The mischief is that the moment a girl leaves school her education ceases, and this at the very age when she is most capable of being led into higher grades of thought and feeling. It is futile to close our eyes to facts, however painful they may be; and it is best at once to recognise that the present day necessities of a workman's life make it imperative that his daughters in part leave the home-life and go out to work. But this fact, unfortunate as it is, does not present insuperable obstacles to a young girl's proper training. Her education can still be carried on in some of her leisure hours, and let employers, for their own sakes, make these as many as possible. It should be conducted in the home by the joint efforts of the parents, but at present the majority of them are incapable of taking up such a task. As a substitute, until a generation of competent mothers and fathers shall arise, a plentiful supply of public evening

classes might do the work which would lead to such happy results if it could but be conducted in the home. No girl should be allowed to reach a marriageable age without having learned something besides the three R's. She should at least be well acquainted with the structure of her own body, and thus be more competent to keep it free from disease. She should be taught the real value of the various kinds of food, and not be left to flounder on in the slough of ignorant superstition concerning articles of diet that hitherto has been a curse to the working classes. She should be sufficiently acquainted with the social and political history of her own country and other countries to be able to discuss intelligently with her future husband the questions of national and international importance that he may take an interest in, so that he need not be compelled to go to the public-house in search of some one who takes an interest in public affairs and whose opinion is worth listening to. Of music she should certainly know sufficient to be able to teach her children in the future simple part-songs, so that their young voices may ever make the home bright and cheerful, however humble it may be. With gentle persuasion, her reading should be restricted to literature that is likely to be of real service in helping her to realise the influential and responsible position she holds in relation to the human race. Such a course will certainly deprive her of the frivolous and unprofitable fiction that women now take so much delight in ; but it will open up to her a field of romance and poetry that will bring to her otherwise prosaic life beauty and inspiration, hope and faith in herself and her fellows. When every workman's daughter is cained up to be an intelligent being, worthy of her sex, then the women of the working classes will feel that their whole duty does not consist in scrubbing and mending, that they have other work to do, no less useful, no less womanly.
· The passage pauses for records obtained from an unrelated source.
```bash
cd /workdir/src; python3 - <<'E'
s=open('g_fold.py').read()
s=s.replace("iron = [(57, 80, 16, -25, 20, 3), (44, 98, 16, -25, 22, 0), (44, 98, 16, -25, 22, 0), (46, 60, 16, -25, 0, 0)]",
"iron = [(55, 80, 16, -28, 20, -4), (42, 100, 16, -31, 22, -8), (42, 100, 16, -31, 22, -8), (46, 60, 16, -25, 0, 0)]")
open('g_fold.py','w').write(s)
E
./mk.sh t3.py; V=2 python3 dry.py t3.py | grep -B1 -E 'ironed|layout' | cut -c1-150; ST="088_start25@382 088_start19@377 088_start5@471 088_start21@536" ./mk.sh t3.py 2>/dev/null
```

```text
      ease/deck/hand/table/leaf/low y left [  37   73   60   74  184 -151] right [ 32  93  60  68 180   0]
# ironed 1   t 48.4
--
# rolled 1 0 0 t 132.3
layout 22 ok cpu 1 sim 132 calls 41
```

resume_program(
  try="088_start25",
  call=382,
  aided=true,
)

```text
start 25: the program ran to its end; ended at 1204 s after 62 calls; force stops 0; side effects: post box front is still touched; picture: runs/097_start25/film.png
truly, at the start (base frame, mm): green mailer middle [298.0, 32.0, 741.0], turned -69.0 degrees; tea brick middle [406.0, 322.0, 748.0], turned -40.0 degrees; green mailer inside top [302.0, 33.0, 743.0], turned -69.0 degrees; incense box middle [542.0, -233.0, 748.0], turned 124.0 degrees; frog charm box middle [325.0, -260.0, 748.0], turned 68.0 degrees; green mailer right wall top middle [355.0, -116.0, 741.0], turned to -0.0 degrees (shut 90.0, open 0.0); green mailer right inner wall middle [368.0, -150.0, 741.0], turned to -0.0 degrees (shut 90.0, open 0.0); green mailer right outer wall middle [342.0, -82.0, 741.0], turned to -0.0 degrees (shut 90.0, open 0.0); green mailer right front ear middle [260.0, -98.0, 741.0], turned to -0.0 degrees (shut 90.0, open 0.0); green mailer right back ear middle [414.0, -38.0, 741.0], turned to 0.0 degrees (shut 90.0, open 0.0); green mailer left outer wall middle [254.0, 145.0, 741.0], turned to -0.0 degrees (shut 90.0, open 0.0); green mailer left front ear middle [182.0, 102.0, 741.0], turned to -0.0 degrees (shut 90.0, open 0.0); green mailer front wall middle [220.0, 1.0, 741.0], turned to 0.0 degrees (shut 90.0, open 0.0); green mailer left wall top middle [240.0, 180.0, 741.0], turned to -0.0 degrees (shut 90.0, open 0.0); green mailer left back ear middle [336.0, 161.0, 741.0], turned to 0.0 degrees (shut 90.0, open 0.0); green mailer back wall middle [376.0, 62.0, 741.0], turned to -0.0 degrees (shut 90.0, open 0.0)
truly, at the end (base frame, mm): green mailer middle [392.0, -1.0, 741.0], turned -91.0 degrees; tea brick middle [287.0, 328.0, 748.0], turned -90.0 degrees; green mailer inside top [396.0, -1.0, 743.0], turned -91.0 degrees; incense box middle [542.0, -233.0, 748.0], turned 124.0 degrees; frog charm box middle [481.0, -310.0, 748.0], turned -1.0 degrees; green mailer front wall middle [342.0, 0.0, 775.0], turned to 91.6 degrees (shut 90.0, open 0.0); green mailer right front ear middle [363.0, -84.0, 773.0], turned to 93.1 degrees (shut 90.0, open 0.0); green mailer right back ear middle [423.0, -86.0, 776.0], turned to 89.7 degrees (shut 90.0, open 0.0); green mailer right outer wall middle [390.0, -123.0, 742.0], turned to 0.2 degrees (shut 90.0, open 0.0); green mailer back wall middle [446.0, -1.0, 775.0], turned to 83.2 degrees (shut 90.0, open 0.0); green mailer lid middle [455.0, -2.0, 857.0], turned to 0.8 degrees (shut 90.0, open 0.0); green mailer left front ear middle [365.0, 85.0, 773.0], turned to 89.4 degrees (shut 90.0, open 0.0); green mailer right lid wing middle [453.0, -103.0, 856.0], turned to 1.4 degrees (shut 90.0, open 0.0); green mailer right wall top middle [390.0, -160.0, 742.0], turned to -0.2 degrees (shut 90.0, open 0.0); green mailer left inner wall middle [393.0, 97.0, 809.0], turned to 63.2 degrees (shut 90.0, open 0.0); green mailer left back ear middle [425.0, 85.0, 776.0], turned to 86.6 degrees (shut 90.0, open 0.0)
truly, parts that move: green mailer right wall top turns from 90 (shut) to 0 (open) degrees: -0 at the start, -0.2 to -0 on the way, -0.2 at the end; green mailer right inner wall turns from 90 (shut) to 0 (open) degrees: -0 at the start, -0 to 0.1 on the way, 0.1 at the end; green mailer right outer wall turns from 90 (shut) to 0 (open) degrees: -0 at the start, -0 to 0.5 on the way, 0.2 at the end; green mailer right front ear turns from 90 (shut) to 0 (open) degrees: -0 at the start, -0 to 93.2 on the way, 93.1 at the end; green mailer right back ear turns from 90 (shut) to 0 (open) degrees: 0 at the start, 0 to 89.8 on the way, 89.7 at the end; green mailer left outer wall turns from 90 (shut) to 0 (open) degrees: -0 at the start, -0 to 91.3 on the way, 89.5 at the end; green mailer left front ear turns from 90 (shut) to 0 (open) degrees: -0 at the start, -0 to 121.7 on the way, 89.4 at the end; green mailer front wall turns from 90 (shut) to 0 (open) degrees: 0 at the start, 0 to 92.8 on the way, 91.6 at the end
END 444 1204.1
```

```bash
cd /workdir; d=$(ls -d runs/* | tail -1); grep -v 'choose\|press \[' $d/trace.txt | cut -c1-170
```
The old-fashioned ghosts that are raised up even to-day to frighten those who have faith in the higher education of the people are unworthy of notice. It is said that an educated people will feel themselves above manual labour, and that they will be hopelessly deteriorated by an unwholesome craving to be "genteel." Such prophecies are only made by the prejudiced, the jealous, and those who have selfish reasons for fearing the growth of a well-educated people. Depend upon it, no cobbler enjoys making a good shoe so much as the cobbler whose friends in his leisure hours are Shakspeare and Milton, and no woman is likely to scrub a floor the worse or darn a stocking less neatly for having learned to love George Eliot and Longfellow. It is only by culture that men and women can be brought to realise the full glory and honour of manual labourculture, that is, which embraces not merely the knowledge of facts, but an appreciation of duties-the cultivation of the heart as well as the intellect. A LONDON ARTISAN.